The cover image of the 2013 Rhode Island Home Visitation Annual Report, including the Nurse-Family Partnership program in Rhode Island.

By Richard Asinof
Posted 9/22/14
Rhode Island, a leader in health innovation, is developing new evidence-based tools to identify toxic stress and then refer patients for treatment. The collaborative work effort involves Bradley Hospital, the R.I. Department of Health and the R.I. Chapter of the American Academy of Pediatrics. Brown University is also ahead of the curve in integrating the social determinants of health into its medical school and public health school curricula.
It may sound like a repetitive refrain, but when will there be an initiative to map out health innovation in Rhode Island? The work on toxic stress is exactly the kind of health innovation that needs to be mapped and shared. How much of this work is being coordinated with the neuroscience researchers at Brown Institute for Brain Studies, the Ryan Neurosciences Institute at URI, or the Prince Neurosciences Institute – or, for that matter, with the nursing schools at Rhode Island College and the University of Rhode Island, as part of the Nurse-Family Partnership?
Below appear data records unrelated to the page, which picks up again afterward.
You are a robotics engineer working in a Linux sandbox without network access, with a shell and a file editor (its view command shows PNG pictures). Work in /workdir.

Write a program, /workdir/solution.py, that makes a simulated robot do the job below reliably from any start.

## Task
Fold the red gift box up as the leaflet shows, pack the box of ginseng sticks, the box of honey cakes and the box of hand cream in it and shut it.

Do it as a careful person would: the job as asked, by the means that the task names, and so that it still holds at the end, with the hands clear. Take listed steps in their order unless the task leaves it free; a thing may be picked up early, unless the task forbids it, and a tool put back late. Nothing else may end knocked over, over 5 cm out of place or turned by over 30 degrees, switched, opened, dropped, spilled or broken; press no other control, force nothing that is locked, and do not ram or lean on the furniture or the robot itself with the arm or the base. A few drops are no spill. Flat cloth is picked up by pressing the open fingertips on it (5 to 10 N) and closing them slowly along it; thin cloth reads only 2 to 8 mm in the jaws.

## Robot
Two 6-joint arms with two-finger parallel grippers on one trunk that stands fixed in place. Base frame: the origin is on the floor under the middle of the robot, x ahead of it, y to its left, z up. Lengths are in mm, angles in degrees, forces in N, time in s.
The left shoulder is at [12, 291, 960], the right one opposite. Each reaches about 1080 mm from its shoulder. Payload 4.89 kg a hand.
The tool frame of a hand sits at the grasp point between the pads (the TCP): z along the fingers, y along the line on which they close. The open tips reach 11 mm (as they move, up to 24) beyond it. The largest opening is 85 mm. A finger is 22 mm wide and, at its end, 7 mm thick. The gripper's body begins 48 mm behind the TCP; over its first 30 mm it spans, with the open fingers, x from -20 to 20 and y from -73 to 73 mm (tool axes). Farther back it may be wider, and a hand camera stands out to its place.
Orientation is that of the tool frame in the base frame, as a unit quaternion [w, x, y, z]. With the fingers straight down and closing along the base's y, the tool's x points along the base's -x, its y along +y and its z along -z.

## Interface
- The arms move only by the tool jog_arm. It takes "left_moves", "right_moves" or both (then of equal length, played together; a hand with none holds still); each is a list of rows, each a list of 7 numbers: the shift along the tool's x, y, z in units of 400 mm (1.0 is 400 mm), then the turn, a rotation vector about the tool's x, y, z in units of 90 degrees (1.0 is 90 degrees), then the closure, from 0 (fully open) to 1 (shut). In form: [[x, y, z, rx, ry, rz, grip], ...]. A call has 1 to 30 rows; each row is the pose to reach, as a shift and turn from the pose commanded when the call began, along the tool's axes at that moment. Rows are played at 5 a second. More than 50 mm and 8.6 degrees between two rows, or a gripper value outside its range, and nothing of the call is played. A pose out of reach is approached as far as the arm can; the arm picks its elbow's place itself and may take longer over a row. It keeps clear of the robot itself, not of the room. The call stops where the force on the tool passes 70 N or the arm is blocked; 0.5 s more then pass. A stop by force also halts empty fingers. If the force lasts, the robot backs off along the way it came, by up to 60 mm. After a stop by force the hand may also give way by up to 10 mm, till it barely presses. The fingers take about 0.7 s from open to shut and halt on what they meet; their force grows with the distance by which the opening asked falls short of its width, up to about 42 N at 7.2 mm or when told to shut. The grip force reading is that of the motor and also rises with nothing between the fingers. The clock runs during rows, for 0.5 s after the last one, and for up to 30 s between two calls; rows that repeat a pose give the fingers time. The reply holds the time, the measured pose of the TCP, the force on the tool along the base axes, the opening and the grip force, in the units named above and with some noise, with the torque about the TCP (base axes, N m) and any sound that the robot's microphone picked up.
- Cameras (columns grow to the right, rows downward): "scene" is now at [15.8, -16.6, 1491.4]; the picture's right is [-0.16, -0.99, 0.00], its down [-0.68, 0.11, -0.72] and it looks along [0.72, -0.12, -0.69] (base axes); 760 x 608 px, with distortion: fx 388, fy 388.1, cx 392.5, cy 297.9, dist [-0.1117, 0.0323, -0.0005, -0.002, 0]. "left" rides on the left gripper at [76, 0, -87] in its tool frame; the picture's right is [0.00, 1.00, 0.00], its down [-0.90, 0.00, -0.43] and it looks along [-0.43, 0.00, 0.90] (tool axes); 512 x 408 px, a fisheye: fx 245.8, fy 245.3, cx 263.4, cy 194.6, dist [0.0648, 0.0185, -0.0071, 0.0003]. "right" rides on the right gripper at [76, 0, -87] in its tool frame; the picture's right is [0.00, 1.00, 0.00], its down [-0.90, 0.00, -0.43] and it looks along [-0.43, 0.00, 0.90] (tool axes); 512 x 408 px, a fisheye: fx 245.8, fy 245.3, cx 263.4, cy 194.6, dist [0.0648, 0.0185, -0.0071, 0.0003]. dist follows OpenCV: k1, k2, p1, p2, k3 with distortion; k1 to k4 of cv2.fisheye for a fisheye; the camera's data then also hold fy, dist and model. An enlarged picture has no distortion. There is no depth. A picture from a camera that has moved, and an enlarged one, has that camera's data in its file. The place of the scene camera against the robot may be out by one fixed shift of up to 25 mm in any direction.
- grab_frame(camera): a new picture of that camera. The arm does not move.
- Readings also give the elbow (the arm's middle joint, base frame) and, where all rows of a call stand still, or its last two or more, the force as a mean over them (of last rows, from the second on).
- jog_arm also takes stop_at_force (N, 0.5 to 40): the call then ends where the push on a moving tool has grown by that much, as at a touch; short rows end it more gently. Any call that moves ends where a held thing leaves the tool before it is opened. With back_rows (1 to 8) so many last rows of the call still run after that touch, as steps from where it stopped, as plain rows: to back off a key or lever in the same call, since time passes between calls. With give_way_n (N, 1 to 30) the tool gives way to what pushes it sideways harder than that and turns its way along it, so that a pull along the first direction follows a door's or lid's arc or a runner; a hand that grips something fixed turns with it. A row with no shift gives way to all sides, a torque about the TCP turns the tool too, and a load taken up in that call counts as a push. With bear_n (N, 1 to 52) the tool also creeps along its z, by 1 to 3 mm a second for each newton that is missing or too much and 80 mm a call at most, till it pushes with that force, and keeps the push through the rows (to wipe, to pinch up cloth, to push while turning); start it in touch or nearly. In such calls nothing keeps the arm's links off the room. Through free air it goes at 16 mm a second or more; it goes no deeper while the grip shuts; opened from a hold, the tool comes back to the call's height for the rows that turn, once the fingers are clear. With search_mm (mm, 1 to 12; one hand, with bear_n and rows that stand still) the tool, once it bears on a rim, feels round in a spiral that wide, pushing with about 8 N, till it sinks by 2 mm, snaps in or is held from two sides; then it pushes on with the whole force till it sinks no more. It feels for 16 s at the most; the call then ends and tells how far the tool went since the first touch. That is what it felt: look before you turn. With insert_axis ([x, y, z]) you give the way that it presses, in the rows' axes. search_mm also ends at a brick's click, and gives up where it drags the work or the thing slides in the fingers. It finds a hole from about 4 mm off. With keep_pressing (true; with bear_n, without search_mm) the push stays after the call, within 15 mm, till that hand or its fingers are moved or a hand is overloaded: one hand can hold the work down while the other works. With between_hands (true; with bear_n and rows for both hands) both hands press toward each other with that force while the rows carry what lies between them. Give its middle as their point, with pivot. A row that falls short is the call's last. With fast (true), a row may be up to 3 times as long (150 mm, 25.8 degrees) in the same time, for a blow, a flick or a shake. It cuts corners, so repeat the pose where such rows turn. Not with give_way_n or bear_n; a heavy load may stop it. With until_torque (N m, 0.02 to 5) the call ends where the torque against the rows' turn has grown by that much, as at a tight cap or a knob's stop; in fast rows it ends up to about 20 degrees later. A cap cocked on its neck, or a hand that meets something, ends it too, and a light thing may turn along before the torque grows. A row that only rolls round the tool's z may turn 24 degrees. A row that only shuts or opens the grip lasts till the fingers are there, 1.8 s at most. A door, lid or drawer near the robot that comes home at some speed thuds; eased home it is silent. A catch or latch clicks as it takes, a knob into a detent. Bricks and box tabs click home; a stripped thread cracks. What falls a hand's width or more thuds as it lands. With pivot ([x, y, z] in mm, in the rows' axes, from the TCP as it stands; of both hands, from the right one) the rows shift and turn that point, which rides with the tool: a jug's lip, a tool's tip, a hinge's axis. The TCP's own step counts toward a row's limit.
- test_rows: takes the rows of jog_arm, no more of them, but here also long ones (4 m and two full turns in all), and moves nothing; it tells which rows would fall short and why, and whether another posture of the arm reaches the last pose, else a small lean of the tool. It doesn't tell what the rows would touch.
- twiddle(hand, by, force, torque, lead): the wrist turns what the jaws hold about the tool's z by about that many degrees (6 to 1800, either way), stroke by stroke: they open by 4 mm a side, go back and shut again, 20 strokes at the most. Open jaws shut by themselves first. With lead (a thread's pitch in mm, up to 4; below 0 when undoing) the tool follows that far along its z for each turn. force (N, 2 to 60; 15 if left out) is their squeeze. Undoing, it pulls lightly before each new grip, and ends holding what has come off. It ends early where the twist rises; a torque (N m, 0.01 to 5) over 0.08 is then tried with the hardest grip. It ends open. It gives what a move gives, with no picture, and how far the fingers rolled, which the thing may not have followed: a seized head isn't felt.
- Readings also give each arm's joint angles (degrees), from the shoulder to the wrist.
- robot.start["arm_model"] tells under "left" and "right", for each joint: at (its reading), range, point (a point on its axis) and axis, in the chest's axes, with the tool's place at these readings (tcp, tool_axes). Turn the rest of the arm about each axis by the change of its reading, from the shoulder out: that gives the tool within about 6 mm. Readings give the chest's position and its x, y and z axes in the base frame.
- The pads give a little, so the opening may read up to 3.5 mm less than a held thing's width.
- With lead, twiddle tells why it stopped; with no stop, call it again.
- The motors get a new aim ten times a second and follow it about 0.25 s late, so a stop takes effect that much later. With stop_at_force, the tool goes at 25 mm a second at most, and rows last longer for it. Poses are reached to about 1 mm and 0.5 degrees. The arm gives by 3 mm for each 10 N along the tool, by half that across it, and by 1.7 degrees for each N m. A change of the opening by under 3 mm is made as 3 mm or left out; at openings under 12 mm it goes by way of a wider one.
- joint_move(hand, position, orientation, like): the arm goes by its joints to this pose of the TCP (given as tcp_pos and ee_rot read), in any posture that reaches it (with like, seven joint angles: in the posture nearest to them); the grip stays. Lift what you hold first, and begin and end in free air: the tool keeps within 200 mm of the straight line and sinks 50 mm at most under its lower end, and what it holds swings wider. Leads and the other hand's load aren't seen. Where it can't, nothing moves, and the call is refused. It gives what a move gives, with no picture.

One place where all these conversations will converge is at the Oct. 2 Healthy Early Childhood Development Symposium: Flexibilty, Self Control and Memory. Adele Diamond, a renowned developmental cognitive neuroscientist and expert on the development of executive functions at the University of British Columbia, will present the keynote. The symposium will feature a panel discussion with Rhode Island leaders and practitioners discussing ongoing local efforts to enhance executive function skills among Rhode Island children.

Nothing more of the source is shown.